Raises ValueError if the value is not present.

invert() → shufflish.AffineCipher

Returns the inverse of this affine cipher, i.e., if p is an AffineCipher and ip = p.invert(), then ip[p[x]] = x for all valid inputs x.

Note

Slices cannot be inverted currently. Use AffineCipher.expand() to obtain the full permutation first.

is_slice(self) → bool

Returns True if this cipher represents a slice, and False if it covers the full permutation.

parameters() → tuple[domain, prime, pre_offset, post_offset]

Returns the affine parameters as tuple (domain, prime, pre_offset, post_offset).

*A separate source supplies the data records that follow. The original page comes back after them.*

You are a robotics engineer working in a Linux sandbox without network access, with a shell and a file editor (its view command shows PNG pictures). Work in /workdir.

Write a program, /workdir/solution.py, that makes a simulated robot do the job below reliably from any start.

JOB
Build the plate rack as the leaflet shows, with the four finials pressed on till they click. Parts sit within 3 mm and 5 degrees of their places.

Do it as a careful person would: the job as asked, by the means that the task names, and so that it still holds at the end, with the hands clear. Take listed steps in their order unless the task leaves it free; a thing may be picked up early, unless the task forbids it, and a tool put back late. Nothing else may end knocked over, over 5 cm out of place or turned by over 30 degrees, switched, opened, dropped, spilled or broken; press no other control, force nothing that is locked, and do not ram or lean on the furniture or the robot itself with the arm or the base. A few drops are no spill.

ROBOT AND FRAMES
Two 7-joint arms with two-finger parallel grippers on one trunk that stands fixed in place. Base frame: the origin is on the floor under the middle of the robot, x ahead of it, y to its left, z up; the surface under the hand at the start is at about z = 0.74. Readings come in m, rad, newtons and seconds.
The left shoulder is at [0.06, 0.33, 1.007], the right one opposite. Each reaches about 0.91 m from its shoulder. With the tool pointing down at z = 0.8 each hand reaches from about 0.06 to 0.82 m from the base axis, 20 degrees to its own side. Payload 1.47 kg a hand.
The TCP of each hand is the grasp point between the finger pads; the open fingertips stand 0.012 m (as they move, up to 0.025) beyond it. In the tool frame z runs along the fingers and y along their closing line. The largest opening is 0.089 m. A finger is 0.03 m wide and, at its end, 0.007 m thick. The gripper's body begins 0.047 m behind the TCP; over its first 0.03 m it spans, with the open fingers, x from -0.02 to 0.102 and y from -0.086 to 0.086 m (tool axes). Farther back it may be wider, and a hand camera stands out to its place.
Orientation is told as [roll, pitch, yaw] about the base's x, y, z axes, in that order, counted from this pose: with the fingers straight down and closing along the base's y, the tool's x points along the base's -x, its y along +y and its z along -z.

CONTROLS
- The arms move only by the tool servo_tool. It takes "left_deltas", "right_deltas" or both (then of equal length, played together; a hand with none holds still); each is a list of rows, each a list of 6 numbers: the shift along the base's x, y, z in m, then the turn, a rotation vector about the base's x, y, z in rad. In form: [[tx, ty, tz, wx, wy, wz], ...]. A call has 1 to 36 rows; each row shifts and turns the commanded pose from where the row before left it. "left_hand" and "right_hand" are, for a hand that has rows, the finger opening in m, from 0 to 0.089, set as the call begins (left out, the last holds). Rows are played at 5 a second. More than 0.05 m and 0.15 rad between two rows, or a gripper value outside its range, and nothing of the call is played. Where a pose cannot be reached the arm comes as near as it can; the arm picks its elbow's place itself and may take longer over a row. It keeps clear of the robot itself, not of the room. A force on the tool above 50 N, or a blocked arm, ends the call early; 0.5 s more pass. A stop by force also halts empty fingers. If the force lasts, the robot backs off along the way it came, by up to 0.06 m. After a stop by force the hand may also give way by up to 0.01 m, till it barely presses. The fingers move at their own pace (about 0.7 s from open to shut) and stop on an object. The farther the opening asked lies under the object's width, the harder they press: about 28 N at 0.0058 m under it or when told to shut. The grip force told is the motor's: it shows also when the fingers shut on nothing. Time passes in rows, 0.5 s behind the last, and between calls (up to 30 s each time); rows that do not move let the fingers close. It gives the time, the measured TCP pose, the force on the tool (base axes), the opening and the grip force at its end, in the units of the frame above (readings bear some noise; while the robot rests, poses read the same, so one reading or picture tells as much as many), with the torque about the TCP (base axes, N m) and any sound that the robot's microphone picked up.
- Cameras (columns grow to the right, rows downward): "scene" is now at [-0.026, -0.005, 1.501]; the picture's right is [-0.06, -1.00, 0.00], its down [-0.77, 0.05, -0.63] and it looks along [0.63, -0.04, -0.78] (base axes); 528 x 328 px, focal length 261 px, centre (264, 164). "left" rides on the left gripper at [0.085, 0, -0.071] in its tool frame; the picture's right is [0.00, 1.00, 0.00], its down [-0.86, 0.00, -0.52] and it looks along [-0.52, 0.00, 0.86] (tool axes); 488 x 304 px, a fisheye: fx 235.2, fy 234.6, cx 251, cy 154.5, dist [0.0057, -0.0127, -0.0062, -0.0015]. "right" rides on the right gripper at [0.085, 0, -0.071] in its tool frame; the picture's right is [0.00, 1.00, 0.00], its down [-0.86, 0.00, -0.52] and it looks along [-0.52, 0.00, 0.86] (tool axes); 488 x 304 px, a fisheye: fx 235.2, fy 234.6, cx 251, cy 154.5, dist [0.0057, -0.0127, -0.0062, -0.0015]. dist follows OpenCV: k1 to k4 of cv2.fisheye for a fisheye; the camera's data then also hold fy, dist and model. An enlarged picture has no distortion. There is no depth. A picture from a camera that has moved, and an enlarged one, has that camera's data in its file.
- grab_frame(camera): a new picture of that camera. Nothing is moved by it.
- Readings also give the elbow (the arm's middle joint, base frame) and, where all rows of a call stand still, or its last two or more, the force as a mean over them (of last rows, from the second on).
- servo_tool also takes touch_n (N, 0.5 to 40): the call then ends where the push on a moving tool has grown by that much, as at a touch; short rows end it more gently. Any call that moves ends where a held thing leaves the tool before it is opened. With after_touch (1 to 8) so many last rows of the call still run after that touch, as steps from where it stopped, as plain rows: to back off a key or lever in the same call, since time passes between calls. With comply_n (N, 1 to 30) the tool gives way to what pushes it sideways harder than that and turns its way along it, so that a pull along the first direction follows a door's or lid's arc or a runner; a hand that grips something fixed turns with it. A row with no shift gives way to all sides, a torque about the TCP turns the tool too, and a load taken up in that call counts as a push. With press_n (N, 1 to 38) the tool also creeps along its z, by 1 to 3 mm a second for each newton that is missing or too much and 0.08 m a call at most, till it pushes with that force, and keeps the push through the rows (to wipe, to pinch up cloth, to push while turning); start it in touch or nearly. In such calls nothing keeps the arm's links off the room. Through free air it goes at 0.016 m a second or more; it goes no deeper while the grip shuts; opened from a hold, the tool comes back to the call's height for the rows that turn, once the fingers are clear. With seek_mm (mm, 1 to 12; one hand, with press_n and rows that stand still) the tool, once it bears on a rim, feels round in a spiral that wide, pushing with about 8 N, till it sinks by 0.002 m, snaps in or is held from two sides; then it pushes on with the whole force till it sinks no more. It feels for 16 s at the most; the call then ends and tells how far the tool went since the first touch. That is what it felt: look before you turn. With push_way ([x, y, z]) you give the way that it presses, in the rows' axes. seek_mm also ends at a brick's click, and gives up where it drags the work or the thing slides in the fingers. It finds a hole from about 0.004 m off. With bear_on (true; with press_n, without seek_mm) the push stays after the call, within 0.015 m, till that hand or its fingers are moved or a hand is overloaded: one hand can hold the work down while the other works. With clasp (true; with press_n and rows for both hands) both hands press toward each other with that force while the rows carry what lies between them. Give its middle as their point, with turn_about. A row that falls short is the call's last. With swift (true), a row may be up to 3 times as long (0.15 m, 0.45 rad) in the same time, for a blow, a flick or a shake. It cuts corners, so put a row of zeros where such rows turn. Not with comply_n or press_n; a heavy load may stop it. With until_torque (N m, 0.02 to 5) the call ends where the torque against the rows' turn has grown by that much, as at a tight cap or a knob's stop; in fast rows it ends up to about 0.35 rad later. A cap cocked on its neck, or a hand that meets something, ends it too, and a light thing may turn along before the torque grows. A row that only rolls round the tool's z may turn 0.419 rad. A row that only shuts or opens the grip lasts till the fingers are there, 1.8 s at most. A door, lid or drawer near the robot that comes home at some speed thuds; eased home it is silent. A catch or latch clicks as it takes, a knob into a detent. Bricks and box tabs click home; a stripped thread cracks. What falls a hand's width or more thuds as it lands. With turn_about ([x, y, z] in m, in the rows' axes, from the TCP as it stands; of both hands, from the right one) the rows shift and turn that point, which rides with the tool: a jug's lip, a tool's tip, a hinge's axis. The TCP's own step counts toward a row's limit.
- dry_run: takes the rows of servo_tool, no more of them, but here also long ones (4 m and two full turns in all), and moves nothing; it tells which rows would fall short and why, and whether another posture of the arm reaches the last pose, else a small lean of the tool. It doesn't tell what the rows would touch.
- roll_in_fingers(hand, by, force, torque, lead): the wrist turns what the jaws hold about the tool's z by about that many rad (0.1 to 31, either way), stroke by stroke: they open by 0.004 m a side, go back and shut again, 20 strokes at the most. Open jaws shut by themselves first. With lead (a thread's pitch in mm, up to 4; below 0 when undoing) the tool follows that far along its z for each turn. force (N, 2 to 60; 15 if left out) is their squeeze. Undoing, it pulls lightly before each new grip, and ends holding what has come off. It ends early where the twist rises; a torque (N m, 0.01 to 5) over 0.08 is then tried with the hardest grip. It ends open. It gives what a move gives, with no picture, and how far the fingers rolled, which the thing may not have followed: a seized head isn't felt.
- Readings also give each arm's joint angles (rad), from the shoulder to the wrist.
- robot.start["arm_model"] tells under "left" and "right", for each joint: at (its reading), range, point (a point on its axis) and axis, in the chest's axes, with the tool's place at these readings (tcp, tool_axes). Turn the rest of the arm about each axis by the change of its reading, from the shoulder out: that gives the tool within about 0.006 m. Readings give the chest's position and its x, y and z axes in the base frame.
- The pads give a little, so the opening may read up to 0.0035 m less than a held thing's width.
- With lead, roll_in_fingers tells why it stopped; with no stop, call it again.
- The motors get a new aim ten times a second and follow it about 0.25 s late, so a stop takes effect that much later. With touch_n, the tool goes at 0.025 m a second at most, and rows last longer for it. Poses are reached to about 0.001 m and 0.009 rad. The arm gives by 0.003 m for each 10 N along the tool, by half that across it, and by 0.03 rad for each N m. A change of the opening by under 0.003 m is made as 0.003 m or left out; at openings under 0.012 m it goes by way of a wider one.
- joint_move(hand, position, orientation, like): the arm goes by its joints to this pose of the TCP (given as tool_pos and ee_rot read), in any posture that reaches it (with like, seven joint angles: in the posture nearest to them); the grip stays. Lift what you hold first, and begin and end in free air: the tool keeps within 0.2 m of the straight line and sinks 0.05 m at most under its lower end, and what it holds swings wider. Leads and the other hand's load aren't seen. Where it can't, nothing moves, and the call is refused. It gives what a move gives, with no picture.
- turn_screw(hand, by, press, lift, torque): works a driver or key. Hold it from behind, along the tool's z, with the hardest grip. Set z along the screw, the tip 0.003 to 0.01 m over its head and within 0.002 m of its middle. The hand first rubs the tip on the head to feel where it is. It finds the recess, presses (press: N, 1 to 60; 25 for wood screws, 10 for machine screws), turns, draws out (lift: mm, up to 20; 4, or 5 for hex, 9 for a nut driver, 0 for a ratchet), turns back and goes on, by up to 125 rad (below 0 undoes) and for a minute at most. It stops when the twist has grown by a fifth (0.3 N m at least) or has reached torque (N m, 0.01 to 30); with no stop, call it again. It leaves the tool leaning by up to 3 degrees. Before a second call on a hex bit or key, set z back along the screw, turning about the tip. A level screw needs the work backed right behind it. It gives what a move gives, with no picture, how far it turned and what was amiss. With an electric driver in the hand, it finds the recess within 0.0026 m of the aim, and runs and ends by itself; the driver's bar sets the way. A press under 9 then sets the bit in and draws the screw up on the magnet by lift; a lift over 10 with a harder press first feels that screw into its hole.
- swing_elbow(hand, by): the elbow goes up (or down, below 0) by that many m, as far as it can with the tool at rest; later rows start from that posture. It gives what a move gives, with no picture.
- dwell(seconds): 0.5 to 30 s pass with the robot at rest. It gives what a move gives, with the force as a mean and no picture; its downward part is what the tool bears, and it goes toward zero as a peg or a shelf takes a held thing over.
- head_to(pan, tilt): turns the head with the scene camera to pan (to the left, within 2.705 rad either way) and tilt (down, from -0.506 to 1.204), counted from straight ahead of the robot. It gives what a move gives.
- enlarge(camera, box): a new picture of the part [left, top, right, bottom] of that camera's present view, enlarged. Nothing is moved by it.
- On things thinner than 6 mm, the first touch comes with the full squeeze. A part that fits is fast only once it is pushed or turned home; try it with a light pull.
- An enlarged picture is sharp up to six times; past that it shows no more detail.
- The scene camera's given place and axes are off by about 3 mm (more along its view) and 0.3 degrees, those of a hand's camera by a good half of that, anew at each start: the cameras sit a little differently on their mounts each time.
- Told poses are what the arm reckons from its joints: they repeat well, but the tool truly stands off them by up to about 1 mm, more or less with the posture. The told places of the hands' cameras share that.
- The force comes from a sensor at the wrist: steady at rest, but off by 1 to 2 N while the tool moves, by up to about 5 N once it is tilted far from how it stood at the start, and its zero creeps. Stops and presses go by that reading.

shufflish.local_shuffle(iterable: Iterable, chunk_size: int = 16384, seed=None) → Generator[int, None, None]

Retrieve chunks of the given chunk_size from iterable, perform a true shuffle on them, and finally, yield individual values from the shuffled chunks. seed is used to seed the random generator for the shuffle operation.

shufflish.PRIMES = (18446744073709551557, 18446744073709551533, 18446744073709551521, 18446744073709551437, 18446744073709551427, 18446744073709551359, 18446744073709551337, 18446744073709551293, 18446744073709551263, 18446744073709551253, 18446744073709551191, 18446744073709551163, 18446744073709551113, 18446744073709550873, 18446744073709550791, 18446744073709550773, 18446744073709550771, 18446744073709550719, 18446744073709550717, 18446744073709550681, 18446744073709550671, 18446744073709550593, 18446744073709550591, 18446744073709550539, 18446744073709550537, 18446744073709550381, 18446744073709550341, 18446744073709550293, 18446744073709550237, 18446744073709550147, 18446744073709550141, 18446744073709550129, 18446744073709550111, 18446744073709550099, 18446744073709550047, 18446744073709550033, 18446744073709550009, 18446744073709549951, 18446744073709549861, 18446744073709549817, 18446744073709549811, 18446744073709549777, 18446744073709549757, 18446744073709549733, 18446744073709549667, 18446744073709549621, 18446744073709549613, 18446744073709549583, 18446744073709549571, 18446744073709549519, 18446744073709549483, 18446744073709549441, 18446744073709549363, 18446744073709549331, 18446744073709549327, 18446744073709549307, 18446744073709549237, 18446744073709549153, 18446744073709549123, 18446744073709549067, 18446744073709549061, 18446744073709549019, 18446744073709548983, 18446744073709548899, 18446744073709548887, 18446744073709548859, 18446744073709548847, 18446744073709548809, 18446744073709548703, 18446744073709548599, 18446744073709548587, 18446744073709548557, 18446744073709548511, 18446744073709548503, 18446744073709548497, 18446744073709548481, 18446744073709548397, 18446744073709548391, 18446744073709548379, 18446744073709548353, 18446744073709548349, 18446744073709548287, 18446744073709548271, 18446744073709548239, 18446744073709548193, 18446744073709548119, 18446744073709548073, 18446744073709548053, 18446744073709547821, 18446744073709547797, 18446744073709547777, 18446744073709547731, 18446744073709547707, 18446744073709547669, 18446744073709547657, 18446744073709547537, 18446744073709547521, 18446744073709547489, 18446744073709547473, 18446744073709547471)

The default set of primes used by permutation() and Permutations. They are the 100 largest primes that can be represented by a 64bit unsigned integer.